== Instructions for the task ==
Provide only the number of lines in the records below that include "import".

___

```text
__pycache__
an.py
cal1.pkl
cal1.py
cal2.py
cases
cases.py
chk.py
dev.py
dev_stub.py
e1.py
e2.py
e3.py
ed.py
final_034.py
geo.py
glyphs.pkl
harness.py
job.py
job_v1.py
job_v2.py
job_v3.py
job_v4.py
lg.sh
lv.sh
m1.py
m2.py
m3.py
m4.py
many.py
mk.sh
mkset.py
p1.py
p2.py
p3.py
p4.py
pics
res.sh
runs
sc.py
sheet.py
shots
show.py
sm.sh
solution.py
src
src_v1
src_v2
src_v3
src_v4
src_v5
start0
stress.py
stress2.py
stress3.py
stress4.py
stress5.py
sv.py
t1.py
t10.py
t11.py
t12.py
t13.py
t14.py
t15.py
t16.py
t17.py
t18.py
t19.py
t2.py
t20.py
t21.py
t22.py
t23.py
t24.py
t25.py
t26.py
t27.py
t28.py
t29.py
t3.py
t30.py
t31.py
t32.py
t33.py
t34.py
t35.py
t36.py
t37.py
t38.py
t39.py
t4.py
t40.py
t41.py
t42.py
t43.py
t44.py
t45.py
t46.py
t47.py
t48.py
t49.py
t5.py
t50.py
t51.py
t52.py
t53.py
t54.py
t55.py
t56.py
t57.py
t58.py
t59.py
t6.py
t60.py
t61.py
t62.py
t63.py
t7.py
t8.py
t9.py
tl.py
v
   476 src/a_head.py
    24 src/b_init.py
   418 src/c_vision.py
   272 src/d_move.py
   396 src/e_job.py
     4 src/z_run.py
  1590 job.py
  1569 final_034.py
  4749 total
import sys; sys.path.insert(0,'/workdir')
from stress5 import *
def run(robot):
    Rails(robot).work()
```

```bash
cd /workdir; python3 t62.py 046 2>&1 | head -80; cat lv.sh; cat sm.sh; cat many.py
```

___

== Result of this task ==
2